5) Re-regulate Wall Street.  Occupy Wall Street is perfectly correct that many of our current economic problems and injustices in our society have both their root and their culmination.  Others have written far more eloquently on the subject than I ever could. 

a) Rollback Rules. Set the rules back where they were when Wall Street actually may have worked for the American economy rather than as an enemy of it.  In other words stop their ability to get their fingers in so many of our pies. They have thoroughly proven that the do not deserve such capability. 

b) Cap the remuneration of executives of publicly held corporations to a proscribed percentage of the profits of the corporation. As they are publicly held, and their shareholders have too few tools at their disposal to reign these monsters in, if they want the benefits of selling shares on the public market these corporations must accept a greater degree of public responsibility and accountability. It falls to government to enact new regulations to ensure this is done until which time as shareholder rights have improved to bring these runaway wages back under some semblance of self-control. 
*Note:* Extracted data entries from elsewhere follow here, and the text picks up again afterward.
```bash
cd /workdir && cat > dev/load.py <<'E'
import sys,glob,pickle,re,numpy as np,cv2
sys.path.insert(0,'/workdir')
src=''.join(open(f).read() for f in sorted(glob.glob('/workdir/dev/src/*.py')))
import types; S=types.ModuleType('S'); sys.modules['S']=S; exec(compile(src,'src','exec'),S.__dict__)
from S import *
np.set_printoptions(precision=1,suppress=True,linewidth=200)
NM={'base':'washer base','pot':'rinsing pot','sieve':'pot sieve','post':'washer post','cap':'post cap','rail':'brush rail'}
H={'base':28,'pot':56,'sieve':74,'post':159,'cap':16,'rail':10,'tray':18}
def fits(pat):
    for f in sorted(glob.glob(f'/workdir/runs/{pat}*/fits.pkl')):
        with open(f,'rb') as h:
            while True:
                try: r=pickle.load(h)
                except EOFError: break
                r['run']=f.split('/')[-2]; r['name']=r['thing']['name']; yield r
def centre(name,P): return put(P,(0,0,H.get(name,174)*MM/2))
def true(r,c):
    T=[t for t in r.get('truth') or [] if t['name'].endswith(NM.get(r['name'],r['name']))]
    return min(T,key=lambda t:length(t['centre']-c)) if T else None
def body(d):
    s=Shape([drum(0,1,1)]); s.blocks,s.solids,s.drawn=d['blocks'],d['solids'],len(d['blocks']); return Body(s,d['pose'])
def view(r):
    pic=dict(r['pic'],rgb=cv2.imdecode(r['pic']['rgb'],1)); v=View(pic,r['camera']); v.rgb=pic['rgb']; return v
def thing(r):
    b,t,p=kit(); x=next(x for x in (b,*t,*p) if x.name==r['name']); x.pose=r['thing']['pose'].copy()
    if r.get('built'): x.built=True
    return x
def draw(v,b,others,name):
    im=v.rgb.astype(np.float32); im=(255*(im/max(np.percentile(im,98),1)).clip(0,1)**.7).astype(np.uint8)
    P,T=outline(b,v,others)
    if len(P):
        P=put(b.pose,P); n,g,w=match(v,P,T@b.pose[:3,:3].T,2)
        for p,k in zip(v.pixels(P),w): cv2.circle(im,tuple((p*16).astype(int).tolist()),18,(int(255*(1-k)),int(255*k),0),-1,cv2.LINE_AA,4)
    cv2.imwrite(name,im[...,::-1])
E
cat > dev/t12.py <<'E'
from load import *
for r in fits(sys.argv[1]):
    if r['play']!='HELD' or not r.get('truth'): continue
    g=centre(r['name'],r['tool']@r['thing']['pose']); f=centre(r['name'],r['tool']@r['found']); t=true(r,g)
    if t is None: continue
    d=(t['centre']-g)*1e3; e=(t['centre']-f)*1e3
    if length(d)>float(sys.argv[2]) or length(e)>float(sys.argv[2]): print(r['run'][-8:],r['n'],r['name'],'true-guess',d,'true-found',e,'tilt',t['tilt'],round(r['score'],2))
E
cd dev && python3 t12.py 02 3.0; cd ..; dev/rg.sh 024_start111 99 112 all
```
c) Rebuild America First. The American economy must be rebuilt at home first. Corporations that create jobs in America should be rewarded and/or corporations that outsource jobs penalized. Infrastructure improvement is long overdue.  A ten year program should be instituted to rebuild America  Trade agreements are no panacea to economic growth but generally serve as a net drain up.  on the American economy. We may be able to compete with anyone one on one but not everyone simultaneously.  It's illogical to believe otherwise. Most free trade agreements enrich a part of our economy at the expense of the health of the whole of our economy.